The failure of these images, however, is only apparent when judged from the point of view of modern science. In light of Estienne’s sixteenth-century humanist context, a different interpretation becomes legible. Whereas modern anatomy focuses on body parts, often literally removed from their context, and modern pornography focuses a relentless gaze on parts and actions similarly divorced from human experience, the figures in De dissectione are emphatically immersed in a context that is at once religious, artistic, philosophical, and erotic. In this essay I will argue that this contextualization, disturbing as it may seem, allows us a glimpse of the erotic role of vision and transformation in Renaissance notions of creativity.


Charles Estienne was born in 1504 into the French Renaissance’s most prominent family of printers. His father Henri, brother Robert, and nephew (also named Henri) printed hundreds of translations and commentaries that set standards for French scholarship, typography, and orthography. Their works included influential texts on the Greek, Latin, and French languages; the authoritative New Testament; and the complete works of Plato. While studying classics in Padua in the 1530s Charles became interested in medicine and botany, and he subsequently studied Galenic medicine in Paris as a classmate of Vesalius.7 As a medical doctor Estienne lectured on anatomy in Paris, as a printer he published over a hundred works, and as a scholar he produced a varied oeuvre including texts on ancient and modern agriculture, clothing, and a road-guide to France.8 His two monumental projects were an influential eight-hundred page encyclopedia on the ancient and biblical world entitled Dictionarium historicum, geographicum, poeticum; and the enigmatic De dissectione, in Latin and later in French.9 Estienne became King Henry II’s printer in 1551 and under royal privilege edited and published the complete works of Cicero using the text established by his brother Robert.10 While Robert was exiled from Catholic France to Calvinist Geneva, Charles ran into financial difficulties and died in 1564, imprisoned for unpaid debts.11


In the absence of a patron, Estienne was author and publisher of De dissectione throughout its fifteen-year gestation.
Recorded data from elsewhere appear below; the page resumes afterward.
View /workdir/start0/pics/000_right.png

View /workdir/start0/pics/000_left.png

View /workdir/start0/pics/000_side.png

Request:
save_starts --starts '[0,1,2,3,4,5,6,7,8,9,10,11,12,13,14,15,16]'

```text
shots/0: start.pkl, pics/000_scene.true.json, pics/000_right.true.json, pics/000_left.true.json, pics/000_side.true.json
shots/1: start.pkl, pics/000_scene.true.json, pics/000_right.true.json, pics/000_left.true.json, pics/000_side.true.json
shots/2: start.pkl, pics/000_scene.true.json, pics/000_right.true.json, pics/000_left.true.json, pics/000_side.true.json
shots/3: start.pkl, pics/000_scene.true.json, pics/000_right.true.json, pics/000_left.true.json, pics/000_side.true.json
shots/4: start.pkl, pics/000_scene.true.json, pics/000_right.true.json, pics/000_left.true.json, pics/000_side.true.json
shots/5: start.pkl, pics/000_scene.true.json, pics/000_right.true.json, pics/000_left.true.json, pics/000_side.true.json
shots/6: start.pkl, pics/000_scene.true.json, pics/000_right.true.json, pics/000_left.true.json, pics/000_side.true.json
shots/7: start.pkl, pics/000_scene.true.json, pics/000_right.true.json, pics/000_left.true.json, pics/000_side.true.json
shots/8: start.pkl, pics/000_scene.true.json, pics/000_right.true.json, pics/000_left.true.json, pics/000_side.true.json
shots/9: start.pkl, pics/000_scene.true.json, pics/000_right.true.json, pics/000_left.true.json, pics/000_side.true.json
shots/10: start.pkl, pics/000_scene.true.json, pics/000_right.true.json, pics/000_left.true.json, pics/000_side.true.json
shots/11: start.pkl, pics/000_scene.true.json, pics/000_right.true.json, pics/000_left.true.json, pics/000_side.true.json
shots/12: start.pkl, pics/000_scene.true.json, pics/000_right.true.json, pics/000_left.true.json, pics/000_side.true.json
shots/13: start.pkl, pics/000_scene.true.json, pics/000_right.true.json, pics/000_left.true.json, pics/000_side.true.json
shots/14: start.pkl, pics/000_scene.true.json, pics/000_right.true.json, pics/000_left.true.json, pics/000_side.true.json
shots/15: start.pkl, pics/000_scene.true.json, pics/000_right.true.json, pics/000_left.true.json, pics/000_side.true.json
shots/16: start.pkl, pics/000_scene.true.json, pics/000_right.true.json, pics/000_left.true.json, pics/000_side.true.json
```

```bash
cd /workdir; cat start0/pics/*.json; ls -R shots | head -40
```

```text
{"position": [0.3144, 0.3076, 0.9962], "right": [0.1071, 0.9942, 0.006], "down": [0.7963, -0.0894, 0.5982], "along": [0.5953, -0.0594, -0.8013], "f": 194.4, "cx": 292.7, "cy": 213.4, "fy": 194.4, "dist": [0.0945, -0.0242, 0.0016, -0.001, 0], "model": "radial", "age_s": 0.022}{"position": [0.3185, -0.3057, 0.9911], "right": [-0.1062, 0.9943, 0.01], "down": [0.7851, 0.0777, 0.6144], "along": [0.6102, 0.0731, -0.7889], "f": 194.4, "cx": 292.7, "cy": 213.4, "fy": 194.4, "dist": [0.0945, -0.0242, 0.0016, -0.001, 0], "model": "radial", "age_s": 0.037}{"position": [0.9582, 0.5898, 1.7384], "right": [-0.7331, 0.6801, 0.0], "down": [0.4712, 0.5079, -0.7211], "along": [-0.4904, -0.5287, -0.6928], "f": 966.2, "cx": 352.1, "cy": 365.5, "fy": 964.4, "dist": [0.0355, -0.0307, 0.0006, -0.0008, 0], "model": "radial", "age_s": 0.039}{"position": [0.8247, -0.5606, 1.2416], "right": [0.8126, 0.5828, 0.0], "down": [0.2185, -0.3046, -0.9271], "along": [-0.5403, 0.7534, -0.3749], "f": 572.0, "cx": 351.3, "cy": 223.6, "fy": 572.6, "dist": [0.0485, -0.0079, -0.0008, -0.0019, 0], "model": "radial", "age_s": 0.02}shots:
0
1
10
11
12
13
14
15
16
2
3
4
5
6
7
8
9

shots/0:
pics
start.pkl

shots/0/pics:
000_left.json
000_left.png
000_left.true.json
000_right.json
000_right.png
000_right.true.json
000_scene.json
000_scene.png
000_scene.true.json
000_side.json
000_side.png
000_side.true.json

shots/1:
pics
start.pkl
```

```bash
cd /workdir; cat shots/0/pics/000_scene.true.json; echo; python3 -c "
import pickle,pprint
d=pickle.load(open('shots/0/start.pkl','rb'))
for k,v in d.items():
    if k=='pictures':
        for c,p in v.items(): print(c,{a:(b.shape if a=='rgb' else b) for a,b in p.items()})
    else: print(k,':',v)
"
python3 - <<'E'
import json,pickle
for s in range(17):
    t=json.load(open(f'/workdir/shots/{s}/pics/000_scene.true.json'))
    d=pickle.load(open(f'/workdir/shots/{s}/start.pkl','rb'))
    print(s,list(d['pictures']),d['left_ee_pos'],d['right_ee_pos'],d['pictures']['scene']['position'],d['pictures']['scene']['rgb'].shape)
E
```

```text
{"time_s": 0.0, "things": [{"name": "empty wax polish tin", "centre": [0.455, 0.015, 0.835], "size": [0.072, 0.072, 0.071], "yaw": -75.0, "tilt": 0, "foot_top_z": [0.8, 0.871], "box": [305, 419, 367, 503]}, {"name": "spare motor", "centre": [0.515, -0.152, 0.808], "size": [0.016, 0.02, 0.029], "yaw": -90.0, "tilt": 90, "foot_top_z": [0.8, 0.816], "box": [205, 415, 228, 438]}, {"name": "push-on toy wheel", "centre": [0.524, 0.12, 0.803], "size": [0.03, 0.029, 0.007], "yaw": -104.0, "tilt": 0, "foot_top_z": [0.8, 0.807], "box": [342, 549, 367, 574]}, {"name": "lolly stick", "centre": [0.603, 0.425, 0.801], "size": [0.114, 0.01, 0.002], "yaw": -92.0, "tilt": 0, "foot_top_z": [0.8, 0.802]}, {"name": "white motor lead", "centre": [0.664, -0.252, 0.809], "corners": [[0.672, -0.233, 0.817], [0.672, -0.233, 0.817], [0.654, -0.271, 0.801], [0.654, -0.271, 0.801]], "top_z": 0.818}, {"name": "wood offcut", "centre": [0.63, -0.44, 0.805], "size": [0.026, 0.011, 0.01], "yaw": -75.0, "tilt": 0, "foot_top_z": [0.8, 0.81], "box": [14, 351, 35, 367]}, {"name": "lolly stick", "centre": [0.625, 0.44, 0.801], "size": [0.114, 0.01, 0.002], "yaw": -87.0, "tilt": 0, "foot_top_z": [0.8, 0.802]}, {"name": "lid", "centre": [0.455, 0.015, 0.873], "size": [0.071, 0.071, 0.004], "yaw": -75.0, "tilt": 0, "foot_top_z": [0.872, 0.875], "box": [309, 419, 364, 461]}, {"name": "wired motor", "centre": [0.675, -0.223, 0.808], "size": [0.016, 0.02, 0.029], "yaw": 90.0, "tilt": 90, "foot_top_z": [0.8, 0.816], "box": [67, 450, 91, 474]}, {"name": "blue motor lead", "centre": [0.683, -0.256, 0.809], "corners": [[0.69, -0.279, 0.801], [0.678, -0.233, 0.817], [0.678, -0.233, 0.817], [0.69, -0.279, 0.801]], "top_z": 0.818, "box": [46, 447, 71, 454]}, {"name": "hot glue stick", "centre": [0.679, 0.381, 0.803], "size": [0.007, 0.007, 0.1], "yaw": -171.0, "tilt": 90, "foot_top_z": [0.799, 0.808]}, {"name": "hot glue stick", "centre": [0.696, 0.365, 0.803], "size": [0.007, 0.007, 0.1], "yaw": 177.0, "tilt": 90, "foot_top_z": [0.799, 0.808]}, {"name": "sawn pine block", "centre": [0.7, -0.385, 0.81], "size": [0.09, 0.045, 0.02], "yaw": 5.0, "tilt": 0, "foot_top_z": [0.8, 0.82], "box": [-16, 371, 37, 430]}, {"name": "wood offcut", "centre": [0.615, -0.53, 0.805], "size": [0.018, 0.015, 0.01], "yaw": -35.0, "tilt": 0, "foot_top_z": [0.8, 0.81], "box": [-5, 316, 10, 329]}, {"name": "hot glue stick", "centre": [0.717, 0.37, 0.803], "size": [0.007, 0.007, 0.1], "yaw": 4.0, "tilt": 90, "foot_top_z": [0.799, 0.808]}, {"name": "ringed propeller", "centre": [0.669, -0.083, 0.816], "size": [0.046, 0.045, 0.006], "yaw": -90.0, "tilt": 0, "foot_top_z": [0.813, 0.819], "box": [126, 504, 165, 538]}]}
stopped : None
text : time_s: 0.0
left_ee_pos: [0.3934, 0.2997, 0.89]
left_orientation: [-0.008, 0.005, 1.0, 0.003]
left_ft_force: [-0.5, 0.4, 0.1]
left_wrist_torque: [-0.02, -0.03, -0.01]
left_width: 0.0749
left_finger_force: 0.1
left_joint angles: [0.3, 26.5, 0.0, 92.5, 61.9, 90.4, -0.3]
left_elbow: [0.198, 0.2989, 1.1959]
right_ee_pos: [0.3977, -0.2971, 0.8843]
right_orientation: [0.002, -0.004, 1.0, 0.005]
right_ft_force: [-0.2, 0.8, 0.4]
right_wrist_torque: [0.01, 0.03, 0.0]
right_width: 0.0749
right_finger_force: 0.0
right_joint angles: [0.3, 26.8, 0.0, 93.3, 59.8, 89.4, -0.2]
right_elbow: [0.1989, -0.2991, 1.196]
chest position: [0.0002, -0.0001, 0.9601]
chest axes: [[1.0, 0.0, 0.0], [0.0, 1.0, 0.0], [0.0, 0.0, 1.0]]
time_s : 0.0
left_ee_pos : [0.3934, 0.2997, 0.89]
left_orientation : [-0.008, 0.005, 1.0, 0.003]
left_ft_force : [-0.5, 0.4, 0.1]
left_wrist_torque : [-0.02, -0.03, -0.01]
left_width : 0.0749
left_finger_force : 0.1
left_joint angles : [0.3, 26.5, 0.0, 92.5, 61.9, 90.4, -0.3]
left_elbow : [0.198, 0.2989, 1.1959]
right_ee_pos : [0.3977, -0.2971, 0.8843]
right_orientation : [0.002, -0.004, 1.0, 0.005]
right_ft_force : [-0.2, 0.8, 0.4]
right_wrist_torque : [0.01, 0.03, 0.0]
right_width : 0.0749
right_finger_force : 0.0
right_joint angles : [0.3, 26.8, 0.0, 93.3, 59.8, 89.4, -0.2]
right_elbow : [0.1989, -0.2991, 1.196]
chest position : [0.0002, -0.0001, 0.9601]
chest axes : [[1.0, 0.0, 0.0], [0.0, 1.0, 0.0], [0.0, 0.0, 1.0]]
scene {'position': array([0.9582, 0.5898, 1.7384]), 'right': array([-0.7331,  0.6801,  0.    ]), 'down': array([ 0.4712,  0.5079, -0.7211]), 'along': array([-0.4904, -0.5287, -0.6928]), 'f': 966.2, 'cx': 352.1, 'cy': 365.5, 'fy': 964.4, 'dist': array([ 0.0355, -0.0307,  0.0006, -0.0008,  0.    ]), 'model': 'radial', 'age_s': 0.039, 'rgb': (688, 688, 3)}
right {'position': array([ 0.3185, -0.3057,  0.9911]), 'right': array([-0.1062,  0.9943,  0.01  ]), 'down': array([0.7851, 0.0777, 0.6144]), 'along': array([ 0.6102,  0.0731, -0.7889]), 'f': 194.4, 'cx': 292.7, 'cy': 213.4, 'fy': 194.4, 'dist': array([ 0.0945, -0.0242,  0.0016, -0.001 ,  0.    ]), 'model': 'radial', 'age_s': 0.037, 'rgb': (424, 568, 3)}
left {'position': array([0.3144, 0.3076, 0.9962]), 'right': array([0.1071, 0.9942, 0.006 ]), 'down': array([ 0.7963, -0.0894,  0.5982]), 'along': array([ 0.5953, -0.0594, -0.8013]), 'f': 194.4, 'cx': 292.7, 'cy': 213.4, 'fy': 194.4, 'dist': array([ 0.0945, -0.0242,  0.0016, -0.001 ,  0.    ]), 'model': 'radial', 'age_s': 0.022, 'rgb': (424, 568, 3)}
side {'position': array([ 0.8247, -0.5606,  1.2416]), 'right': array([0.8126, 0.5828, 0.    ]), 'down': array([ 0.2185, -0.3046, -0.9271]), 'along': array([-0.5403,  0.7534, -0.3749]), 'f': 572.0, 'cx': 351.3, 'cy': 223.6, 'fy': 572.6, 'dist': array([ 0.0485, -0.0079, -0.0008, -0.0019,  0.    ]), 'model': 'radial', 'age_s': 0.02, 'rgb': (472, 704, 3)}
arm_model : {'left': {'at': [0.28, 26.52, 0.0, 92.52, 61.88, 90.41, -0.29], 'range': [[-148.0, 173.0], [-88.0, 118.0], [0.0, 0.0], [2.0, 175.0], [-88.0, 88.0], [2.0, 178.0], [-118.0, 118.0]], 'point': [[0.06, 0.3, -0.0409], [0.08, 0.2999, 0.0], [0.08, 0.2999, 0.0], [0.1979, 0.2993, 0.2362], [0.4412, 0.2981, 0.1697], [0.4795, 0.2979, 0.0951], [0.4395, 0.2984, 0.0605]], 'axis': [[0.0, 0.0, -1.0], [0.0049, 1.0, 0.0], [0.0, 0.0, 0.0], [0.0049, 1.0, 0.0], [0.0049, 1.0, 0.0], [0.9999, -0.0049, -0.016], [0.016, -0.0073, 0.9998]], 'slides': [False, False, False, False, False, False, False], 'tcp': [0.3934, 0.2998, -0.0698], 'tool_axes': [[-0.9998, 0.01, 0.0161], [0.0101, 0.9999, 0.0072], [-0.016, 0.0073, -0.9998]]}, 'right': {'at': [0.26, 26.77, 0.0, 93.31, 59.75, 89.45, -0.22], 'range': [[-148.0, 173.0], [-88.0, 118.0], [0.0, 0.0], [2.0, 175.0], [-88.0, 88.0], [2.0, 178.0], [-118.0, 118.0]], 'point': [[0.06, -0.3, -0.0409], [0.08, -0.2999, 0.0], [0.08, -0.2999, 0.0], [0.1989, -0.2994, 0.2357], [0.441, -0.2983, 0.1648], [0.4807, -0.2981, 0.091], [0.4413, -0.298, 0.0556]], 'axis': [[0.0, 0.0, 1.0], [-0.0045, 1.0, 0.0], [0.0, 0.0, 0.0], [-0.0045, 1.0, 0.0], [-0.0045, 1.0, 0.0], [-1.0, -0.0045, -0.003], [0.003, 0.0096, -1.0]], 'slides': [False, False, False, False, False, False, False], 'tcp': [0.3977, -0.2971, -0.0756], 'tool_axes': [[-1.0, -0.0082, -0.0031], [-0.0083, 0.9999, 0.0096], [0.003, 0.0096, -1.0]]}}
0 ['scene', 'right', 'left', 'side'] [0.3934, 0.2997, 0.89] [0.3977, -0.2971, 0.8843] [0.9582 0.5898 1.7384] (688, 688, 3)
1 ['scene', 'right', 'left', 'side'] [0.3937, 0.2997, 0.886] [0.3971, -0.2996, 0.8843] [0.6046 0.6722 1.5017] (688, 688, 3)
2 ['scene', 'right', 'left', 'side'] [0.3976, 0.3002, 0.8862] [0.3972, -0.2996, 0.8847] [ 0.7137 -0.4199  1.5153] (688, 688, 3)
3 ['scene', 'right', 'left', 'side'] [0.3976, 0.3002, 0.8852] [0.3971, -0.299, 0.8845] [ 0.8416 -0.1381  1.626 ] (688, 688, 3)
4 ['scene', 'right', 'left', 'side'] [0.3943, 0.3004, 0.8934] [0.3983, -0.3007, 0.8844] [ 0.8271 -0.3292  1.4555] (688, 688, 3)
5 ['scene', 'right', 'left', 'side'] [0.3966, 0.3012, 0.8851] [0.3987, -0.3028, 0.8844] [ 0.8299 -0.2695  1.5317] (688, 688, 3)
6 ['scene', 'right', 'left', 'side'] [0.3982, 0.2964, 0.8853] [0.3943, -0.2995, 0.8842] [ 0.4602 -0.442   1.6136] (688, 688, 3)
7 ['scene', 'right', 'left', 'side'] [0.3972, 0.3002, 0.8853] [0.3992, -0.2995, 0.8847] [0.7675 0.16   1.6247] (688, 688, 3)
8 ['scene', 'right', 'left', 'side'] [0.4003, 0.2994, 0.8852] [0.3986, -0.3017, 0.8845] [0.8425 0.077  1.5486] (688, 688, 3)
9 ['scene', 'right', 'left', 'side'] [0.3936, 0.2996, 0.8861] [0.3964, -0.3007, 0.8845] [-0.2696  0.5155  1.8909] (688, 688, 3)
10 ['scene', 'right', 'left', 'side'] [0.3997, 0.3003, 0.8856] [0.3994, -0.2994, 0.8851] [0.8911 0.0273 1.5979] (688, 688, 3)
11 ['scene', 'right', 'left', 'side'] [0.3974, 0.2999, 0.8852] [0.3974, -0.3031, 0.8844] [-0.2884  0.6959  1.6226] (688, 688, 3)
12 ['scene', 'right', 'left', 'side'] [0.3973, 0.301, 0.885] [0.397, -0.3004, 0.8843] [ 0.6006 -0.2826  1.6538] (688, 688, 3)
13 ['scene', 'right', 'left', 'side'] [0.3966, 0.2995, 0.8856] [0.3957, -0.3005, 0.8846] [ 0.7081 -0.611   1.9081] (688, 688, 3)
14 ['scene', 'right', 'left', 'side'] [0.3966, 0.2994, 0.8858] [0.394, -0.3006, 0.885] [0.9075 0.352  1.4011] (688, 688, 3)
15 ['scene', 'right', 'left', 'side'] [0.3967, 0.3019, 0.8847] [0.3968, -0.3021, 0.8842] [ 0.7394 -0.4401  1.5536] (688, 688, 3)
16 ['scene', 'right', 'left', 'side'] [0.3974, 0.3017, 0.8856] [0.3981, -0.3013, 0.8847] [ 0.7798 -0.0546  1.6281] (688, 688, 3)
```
It was the most expensive work from the famed press of Estienne’s stepfather Simon de Colines, and its printing was nearly complete in 1539 when its publication was delayed by a lawsuit between Estienne and surgeon–illustrator Estienne de la Rivière.12 As such, although published in 1545, two years after Vesalius’ De humani corporis fabrica, Estienne is considered Vesalius’ contemporary or forerunner.


The cultural context surrounding anatomical practices in Estienne’s time can be roughly summarized through the following three points: First, as cultural historian Jonathan Sawday describes, the representational tradition of the doctrine of incarnation indicated God’s willingness to assume a human form in order to redeem mankind from its sins and corporeal bonds.13 Incarnation marked the human body as inhabited by a divine grace that could be witnessed and understood. Second, Renaissance man had a newfound faith and fear in his own mind and vision as quasi-divine means to penetrate, understand, and engender change in oneself and the world.14 This realization elevated sight and the image not only as conveyors of ideas, but as generative and potentially transformative points of contact with order and meaning. Third, the sixteenth-century print revolution, enabled by Gutenberg’s invention of moveable type in the previous century and advancements in woodcut techniques, allowed the creation of both the printed bible and the printed and fully illustrated anatomical treatise.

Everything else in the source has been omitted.